Namun, untuk melakukannya, pada ayat (2) dijelaskan bahwa diskresi hanya dapat dilakukan dalam keadaan yang sangat perlu dengan memperhatikan peraturan perundang-undangan dan Kode Etik Profesi Kepolisian Negara Republik Indonesia. Artinya, jika dirasa perlu oleh polisi, maka lampu merah pun bisa tak berlaku.
Rozimi mengatakan bahwa semua polisi bisa melakukan diskresi, termasuk bintara sekalipun. Jika memang rombongan yang dikawal terlalu ramai, dan jika berhenti nanti akan menimbulkan masalah macet dan sebagainya, maka petugas bisa mengatur langsung di lapangan, atau PJR meminta prioritas agar konvoi didahulukan lewat.
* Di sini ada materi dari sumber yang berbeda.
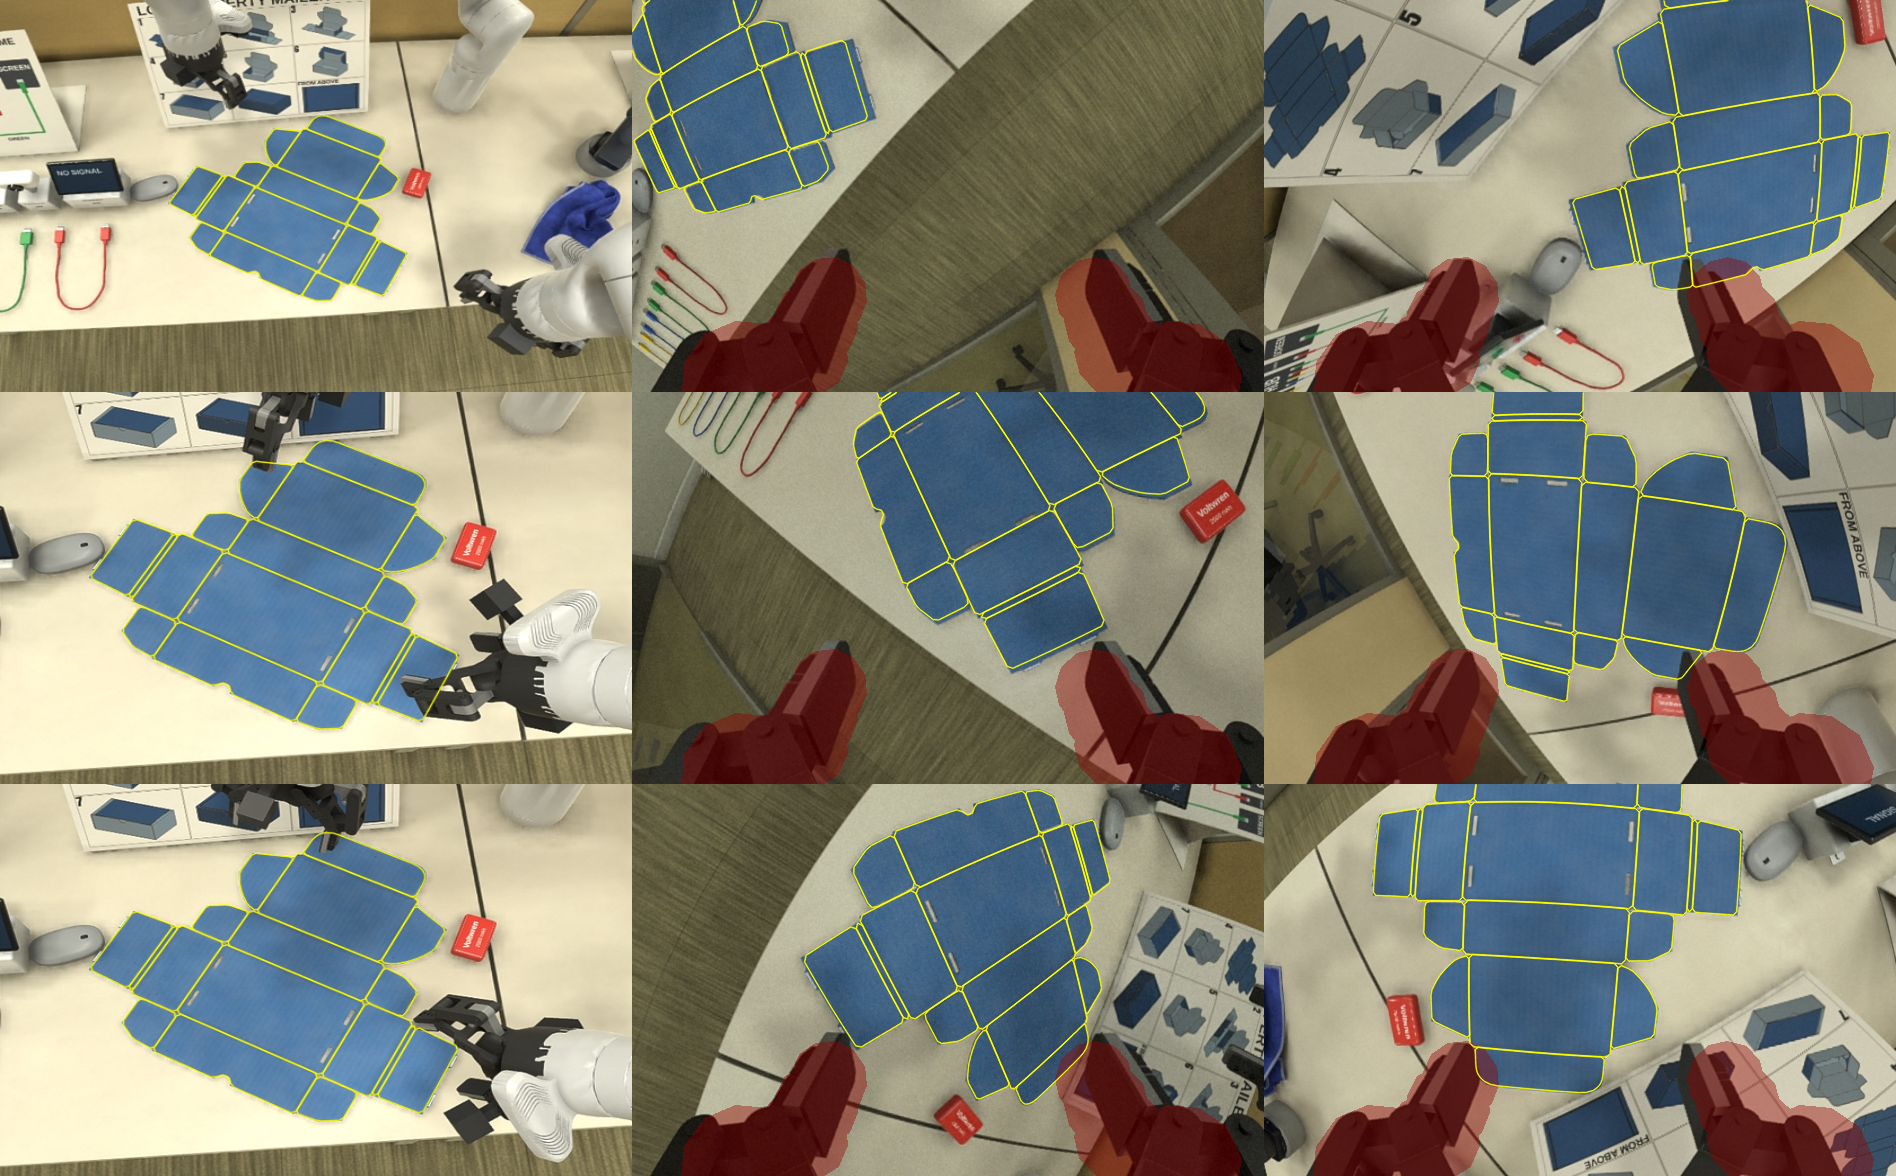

Rozimi mengatakan lagi bahwa konvoi dengan jumlah kendaraan yang sangat banyak, seperti yang terjadi di Yogyakarta, memang harus diarahkan dan dikawal. ”Saya yakin kalau tidak diurus polisi, lalu mereka membunyikan sirene sendiri, pakai lampu isyarat sendiri, saya yakin malah bertambah kacau. Yang ada nanti main serobot sana-sini, bisa bertentangan, dan kemungkinan terburuk adalah adu fisik dengan masyarakat,” tambah Rozimi. (Galang Kenzie Ramadhan – www.harianindo.com)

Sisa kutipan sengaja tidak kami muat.